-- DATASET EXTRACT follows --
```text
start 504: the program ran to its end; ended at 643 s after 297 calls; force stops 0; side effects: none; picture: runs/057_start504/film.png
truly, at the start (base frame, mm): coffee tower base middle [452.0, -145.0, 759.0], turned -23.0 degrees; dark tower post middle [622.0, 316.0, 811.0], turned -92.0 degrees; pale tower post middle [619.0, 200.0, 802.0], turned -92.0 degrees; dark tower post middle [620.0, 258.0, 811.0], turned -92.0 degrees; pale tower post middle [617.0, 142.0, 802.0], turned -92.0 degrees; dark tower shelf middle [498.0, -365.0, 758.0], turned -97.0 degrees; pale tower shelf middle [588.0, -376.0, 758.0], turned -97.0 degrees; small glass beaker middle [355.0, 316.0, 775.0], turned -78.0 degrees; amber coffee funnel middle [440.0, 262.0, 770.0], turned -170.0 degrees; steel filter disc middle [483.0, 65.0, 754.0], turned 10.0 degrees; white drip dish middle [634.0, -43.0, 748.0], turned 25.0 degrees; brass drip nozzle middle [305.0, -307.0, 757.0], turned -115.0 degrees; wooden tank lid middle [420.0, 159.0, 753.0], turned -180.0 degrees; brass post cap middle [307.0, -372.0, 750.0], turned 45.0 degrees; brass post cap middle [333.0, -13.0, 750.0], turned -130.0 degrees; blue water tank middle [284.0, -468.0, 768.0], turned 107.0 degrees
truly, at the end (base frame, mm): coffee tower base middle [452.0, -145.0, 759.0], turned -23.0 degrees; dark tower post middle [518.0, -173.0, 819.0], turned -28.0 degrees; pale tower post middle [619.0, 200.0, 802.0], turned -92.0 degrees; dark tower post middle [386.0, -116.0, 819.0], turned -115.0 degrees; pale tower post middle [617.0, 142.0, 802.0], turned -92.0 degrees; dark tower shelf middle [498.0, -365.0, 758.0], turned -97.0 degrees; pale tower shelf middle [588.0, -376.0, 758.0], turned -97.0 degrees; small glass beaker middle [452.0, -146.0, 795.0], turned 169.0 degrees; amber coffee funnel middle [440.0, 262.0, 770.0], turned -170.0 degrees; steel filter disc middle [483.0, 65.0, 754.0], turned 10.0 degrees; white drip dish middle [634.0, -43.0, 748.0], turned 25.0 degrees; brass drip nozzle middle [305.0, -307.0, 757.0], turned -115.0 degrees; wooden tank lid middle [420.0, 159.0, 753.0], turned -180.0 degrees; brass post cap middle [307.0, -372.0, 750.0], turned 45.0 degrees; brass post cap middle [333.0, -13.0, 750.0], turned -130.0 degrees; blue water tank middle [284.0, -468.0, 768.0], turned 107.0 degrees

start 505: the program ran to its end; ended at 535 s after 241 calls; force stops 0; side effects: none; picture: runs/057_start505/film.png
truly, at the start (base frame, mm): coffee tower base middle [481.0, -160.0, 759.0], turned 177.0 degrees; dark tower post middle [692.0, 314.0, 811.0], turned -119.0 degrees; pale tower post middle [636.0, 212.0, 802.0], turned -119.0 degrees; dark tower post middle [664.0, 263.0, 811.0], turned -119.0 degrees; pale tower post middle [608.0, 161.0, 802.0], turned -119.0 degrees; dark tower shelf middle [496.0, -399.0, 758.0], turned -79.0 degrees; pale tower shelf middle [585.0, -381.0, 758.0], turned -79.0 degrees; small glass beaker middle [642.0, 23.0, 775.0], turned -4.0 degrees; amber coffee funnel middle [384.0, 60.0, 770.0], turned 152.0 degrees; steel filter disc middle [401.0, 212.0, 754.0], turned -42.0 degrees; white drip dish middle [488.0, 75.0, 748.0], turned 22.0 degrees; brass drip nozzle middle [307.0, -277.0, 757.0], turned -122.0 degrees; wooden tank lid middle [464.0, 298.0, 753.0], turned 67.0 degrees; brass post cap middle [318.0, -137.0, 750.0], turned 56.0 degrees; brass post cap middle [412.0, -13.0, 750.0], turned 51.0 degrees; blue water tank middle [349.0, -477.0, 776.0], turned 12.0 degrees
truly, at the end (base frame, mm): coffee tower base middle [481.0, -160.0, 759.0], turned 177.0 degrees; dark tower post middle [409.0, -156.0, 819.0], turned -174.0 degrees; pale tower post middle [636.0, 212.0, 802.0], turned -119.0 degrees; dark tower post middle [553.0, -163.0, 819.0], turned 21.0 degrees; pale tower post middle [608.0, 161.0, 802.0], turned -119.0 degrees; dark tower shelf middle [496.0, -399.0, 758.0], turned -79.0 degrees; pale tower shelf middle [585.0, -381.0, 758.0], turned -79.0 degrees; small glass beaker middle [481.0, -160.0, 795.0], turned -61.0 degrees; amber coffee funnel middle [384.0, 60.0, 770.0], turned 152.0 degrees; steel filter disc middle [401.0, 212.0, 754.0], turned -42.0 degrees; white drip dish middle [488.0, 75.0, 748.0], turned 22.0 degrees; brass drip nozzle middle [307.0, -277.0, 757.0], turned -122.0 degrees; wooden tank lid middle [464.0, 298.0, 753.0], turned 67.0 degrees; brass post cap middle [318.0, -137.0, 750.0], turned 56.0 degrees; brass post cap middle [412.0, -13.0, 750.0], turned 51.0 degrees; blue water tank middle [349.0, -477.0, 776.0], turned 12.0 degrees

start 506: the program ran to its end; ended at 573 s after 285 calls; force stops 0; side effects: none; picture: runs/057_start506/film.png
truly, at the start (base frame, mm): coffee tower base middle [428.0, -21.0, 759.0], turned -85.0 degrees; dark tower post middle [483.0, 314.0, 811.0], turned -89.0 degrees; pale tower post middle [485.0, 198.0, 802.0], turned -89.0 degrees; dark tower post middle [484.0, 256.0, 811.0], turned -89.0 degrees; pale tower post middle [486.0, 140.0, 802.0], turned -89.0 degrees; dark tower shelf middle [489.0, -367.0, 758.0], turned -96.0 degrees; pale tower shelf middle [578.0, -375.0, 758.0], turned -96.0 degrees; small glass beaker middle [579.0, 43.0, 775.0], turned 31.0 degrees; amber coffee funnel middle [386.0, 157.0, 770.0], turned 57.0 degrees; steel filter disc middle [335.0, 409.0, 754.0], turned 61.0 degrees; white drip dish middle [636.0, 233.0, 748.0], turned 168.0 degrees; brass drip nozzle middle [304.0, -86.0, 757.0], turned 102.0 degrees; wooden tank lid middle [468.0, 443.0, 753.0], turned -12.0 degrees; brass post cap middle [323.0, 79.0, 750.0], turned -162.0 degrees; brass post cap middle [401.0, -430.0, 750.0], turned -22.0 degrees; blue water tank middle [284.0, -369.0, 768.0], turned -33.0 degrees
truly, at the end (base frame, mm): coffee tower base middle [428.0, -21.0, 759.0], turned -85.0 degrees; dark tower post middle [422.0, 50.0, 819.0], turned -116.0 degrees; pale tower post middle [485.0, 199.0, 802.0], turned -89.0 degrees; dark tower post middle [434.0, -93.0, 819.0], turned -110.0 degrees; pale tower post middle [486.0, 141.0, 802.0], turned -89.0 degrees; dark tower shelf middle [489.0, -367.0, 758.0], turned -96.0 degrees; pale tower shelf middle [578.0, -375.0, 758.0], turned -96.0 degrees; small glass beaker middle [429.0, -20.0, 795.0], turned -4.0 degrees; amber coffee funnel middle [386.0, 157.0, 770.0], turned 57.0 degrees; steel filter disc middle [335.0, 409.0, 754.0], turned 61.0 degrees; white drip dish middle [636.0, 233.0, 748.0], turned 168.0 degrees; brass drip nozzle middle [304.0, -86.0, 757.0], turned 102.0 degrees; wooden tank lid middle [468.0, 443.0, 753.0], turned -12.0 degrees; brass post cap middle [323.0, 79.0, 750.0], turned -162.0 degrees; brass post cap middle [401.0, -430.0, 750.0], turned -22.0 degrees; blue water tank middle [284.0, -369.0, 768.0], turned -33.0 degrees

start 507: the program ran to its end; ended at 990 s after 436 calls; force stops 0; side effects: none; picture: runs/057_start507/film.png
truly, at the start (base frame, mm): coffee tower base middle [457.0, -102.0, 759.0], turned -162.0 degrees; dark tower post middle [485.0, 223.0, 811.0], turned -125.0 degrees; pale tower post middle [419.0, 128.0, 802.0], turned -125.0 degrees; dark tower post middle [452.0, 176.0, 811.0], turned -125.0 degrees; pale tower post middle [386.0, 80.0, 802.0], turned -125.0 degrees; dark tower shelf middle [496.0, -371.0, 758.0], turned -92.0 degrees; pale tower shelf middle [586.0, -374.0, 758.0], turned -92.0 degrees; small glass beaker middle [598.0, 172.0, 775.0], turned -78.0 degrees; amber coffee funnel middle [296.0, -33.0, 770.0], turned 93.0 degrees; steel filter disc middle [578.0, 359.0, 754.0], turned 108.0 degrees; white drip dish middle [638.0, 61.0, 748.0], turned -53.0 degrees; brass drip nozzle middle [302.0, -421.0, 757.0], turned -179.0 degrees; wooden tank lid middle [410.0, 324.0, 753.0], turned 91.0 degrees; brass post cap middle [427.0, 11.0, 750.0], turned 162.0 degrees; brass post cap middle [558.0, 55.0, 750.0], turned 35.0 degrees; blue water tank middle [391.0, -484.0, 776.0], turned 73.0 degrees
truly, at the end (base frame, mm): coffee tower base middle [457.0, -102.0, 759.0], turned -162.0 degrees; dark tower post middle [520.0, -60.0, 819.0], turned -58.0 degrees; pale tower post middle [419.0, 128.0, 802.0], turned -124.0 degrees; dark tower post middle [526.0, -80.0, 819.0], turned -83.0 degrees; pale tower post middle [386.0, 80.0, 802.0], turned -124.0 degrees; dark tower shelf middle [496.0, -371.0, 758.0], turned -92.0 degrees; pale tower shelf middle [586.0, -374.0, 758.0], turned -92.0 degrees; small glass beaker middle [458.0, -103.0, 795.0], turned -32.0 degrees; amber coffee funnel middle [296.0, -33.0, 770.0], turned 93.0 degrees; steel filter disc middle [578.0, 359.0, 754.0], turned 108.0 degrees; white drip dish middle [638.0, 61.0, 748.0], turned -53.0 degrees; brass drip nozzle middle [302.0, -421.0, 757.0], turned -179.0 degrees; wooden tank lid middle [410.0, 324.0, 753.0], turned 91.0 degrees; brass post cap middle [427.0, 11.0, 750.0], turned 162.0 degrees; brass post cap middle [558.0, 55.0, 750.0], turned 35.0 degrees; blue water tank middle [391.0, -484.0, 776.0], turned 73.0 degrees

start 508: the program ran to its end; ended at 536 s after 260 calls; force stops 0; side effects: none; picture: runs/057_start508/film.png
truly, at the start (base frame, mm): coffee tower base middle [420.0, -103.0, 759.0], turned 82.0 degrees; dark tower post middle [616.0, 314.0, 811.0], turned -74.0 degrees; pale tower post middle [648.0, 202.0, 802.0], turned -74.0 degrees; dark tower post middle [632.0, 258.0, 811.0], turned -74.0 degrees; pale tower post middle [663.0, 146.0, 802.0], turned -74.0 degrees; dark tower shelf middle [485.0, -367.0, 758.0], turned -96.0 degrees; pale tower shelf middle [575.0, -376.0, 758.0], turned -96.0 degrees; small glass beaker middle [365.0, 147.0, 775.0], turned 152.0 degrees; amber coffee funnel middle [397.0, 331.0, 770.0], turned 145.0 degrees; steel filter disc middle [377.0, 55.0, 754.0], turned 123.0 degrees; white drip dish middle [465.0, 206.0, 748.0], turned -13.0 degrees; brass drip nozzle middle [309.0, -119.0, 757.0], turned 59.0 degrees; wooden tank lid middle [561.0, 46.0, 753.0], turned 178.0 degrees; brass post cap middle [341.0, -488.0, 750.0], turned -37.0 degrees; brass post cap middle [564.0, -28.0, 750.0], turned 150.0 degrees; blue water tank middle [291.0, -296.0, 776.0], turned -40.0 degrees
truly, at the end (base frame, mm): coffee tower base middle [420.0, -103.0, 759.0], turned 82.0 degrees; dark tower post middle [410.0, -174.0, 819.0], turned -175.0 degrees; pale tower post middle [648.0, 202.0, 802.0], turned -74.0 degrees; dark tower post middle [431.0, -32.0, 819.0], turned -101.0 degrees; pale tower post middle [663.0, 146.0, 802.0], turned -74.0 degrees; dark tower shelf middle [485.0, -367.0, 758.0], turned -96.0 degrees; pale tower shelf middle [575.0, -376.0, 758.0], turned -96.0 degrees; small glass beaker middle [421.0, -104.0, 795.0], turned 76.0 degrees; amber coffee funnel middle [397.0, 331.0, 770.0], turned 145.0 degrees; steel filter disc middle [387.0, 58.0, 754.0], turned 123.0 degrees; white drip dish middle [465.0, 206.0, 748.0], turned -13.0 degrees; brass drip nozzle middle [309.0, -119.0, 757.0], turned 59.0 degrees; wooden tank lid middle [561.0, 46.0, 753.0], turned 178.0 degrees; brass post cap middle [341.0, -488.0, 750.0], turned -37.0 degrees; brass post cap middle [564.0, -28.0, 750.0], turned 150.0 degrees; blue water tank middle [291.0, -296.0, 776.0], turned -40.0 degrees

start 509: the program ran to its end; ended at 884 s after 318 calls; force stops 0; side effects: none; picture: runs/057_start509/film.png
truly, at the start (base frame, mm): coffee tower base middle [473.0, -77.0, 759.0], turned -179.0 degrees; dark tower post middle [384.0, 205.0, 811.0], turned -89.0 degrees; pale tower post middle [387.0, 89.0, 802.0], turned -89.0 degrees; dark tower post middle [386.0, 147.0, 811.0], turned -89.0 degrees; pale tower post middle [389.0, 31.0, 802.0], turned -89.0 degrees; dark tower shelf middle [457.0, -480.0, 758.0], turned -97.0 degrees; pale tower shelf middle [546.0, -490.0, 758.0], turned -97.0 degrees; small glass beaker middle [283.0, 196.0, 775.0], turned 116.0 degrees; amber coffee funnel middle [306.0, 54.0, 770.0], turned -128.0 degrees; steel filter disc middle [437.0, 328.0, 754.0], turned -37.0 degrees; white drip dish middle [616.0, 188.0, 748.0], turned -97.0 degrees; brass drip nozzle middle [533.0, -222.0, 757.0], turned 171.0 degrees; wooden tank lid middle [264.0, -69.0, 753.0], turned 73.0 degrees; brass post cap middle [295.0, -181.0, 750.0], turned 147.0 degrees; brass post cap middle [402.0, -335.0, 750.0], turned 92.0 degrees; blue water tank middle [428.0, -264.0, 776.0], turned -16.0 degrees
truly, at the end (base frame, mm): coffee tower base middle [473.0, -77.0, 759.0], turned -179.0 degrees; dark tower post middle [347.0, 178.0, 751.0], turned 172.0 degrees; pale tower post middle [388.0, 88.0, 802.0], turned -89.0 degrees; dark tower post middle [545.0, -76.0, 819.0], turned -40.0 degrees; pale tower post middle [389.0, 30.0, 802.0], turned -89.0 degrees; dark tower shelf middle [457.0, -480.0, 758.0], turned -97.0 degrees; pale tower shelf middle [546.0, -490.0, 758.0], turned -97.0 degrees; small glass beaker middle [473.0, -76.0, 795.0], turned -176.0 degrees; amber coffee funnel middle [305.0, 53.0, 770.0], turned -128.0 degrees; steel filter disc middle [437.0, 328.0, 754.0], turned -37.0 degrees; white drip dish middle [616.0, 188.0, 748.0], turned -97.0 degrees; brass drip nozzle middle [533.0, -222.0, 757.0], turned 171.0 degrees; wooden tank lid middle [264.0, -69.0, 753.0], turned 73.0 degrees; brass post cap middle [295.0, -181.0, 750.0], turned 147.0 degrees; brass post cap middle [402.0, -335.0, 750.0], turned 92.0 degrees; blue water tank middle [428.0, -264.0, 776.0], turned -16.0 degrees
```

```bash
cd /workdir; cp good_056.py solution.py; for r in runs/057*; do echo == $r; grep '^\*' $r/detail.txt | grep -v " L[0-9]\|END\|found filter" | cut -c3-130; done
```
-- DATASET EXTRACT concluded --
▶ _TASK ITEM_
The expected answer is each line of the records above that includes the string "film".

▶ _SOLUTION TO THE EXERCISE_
start 504: the program ran to its end; ended at 643 s after 297 calls; force stops 0; side effects: none; picture: runs/057_start504/film.png
start 505: the program ran to its end; ended at 535 s after 241 calls; force stops 0; side effects: none; picture: runs/057_start505/film.png
start 506: the program ran to its end; ended at 573 s after 285 calls; force stops 0; side effects: none; picture: runs/057_start506/film.png
start 507: the program ran to its end; ended at 990 s after 436 calls; force stops 0; side effects: none; picture: runs/057_start507/film.png
start 508: the program ran to its end; ended at 536 s after 260 calls; force stops 0; side effects: none; picture: runs/057_start508/film.png
start 509: the program ran to its end; ended at 884 s after 318 calls; force stops 0; side effects: none; picture: runs/057_start509/film.png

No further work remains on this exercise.